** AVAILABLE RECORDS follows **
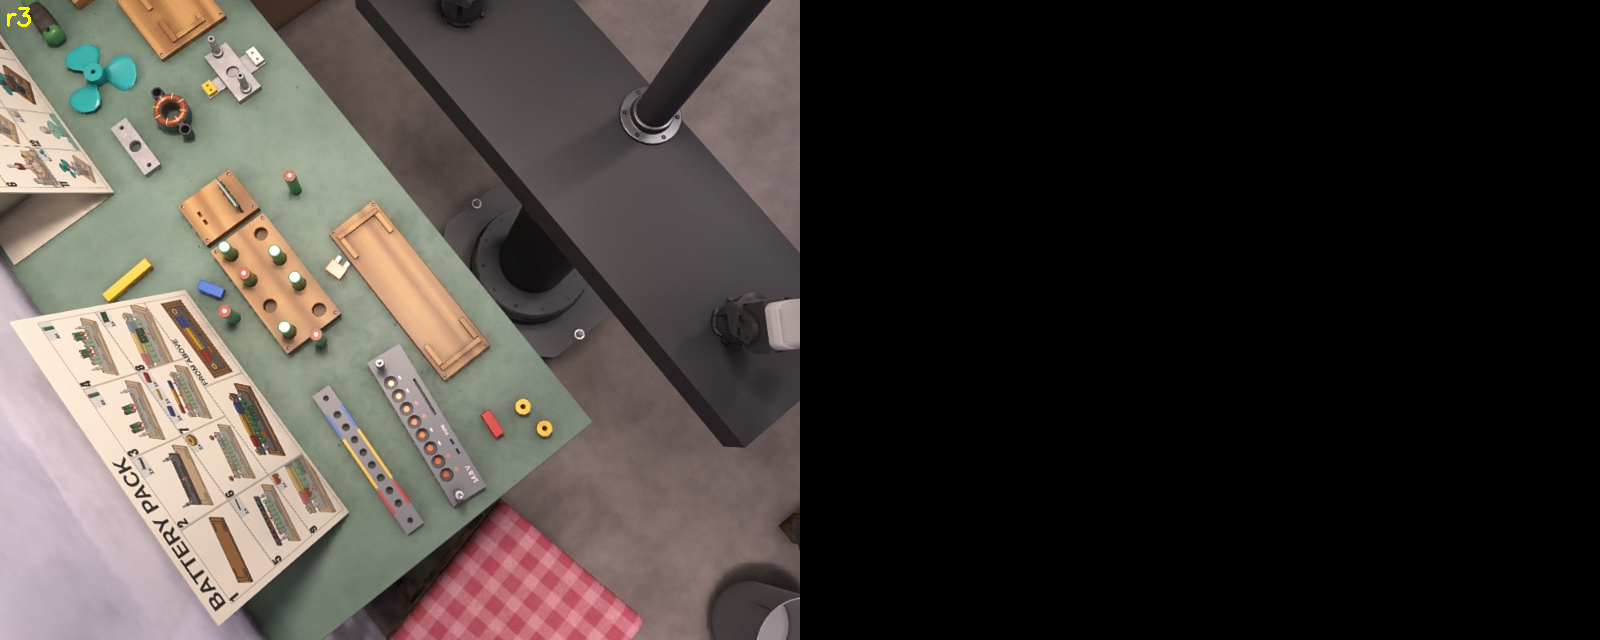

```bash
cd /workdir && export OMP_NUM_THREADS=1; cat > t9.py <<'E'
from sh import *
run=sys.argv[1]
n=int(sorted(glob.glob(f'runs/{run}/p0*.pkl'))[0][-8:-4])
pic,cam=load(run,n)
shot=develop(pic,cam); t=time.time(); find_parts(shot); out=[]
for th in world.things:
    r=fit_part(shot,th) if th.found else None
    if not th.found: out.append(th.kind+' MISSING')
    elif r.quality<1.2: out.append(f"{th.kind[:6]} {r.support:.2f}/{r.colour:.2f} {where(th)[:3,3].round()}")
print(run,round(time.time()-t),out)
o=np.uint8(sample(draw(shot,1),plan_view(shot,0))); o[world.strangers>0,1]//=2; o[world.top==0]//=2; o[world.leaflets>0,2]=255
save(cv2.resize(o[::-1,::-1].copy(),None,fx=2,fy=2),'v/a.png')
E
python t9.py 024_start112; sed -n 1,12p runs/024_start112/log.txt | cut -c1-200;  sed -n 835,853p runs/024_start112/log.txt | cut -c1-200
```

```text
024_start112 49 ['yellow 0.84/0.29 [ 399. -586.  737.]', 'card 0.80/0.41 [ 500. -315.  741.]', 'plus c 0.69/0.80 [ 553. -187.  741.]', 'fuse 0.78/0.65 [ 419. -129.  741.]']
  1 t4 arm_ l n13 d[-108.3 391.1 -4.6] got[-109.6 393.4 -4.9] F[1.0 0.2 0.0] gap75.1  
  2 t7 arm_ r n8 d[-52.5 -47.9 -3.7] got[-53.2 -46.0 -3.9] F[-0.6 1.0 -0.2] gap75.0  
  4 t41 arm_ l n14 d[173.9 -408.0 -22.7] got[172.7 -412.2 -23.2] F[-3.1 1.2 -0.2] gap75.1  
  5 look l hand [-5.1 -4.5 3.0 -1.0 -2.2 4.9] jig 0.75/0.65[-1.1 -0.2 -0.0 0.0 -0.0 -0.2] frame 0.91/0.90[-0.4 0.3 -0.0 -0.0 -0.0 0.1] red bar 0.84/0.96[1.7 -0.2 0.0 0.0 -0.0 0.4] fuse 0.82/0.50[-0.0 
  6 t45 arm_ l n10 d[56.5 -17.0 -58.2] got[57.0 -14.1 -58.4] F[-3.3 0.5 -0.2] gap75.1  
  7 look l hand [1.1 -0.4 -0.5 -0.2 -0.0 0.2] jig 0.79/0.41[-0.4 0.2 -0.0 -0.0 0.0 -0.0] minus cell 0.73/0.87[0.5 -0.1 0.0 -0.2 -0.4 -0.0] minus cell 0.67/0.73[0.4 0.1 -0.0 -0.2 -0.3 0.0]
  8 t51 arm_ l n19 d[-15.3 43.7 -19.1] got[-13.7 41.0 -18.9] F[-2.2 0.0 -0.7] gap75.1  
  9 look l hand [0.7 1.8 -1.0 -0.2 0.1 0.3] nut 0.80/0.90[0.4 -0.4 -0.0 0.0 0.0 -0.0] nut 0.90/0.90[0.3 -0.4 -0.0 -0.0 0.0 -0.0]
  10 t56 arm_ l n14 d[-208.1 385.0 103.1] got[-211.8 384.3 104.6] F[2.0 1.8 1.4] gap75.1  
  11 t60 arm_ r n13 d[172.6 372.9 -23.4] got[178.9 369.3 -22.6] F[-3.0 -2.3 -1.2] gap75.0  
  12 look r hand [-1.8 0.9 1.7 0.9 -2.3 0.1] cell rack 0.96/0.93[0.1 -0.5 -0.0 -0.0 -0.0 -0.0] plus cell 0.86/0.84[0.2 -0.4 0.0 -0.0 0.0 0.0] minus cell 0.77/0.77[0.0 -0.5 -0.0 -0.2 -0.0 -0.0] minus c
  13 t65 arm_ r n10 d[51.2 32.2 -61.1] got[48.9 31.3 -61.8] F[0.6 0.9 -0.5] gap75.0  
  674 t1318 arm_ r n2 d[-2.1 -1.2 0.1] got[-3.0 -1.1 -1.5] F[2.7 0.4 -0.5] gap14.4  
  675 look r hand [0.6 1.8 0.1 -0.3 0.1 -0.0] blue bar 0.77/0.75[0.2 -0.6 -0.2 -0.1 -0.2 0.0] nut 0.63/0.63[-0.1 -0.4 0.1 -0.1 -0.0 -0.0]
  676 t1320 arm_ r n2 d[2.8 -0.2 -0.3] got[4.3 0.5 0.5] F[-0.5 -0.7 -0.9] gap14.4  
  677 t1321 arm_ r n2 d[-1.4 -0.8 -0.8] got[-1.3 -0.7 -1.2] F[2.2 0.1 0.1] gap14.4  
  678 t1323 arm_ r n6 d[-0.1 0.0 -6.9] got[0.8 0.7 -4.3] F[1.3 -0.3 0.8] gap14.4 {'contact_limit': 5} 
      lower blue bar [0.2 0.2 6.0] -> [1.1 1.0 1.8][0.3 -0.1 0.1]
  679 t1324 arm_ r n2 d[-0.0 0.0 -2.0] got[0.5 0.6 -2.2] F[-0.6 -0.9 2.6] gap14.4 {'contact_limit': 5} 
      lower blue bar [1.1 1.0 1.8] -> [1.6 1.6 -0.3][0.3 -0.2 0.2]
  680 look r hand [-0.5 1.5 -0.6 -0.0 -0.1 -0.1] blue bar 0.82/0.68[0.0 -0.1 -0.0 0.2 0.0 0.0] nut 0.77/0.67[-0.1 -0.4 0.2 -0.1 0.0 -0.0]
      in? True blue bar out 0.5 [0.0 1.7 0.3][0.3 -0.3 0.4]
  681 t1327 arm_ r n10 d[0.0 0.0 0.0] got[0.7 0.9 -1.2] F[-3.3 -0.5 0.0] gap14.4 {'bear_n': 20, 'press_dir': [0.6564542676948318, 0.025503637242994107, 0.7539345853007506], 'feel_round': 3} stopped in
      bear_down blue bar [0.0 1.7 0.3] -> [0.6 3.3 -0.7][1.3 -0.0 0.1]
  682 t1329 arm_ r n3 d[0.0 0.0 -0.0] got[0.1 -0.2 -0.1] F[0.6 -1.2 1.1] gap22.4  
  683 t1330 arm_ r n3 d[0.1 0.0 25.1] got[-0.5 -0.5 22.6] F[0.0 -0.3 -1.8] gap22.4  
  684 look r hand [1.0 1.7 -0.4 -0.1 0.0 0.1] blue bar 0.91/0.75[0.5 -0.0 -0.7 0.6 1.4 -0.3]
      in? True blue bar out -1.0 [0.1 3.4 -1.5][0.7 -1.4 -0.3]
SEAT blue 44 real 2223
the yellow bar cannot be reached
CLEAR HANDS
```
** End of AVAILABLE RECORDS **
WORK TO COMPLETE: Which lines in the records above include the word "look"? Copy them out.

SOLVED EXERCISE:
  5 look l hand [-5.1 -4.5 3.0 -1.0 -2.2 4.9] jig 0.75/0.65[-1.1 -0.2 -0.0 0.0 -0.0 -0.2] frame 0.91/0.90[-0.4 0.3 -0.0 -0.0 -0.0 0.1] red bar 0.84/0.96[1.7 -0.2 0.0 0.0 -0.0 0.4] fuse 0.82/0.50[-0.0 
  7 look l hand [1.1 -0.4 -0.5 -0.2 -0.0 0.2] jig 0.79/0.41[-0.4 0.2 -0.0 -0.0 0.0 -0.0] minus cell 0.73/0.87[0.5 -0.1 0.0 -0.2 -0.4 -0.0] minus cell 0.67/0.73[0.4 0.1 -0.0 -0.2 -0.3 0.0]
  9 look l hand [0.7 1.8 -1.0 -0.2 0.1 0.3] nut 0.80/0.90[0.4 -0.4 -0.0 0.0 0.0 -0.0] nut 0.90/0.90[0.3 -0.4 -0.0 -0.0 0.0 -0.0]
  12 look r hand [-1.8 0.9 1.7 0.9 -2.3 0.1] cell rack 0.96/0.93[0.1 -0.5 -0.0 -0.0 -0.0 -0.0] plus cell 0.86/0.84[0.2 -0.4 0.0 -0.0 0.0 0.0] minus cell 0.77/0.77[0.0 -0.5 -0.0 -0.2 -0.0 -0.0] minus c
  675 look r hand [0.6 1.8 0.1 -0.3 0.1 -0.0] blue bar 0.77/0.75[0.2 -0.6 -0.2 -0.1 -0.2 0.0] nut 0.63/0.63[-0.1 -0.4 0.1 -0.1 -0.0 -0.0]
  680 look r hand [-0.5 1.5 -0.6 -0.0 -0.1 -0.1] blue bar 0.82/0.68[0.0 -0.1 -0.0 0.2 0.0 0.0] nut 0.77/0.67[-0.1 -0.4 0.2 -0.1 0.0 -0.0]
  684 look r hand [1.0 1.7 -0.4 -0.1 0.0 0.1] blue bar 0.91/0.75[0.5 -0.0 -0.7 0.6 1.4 -0.3]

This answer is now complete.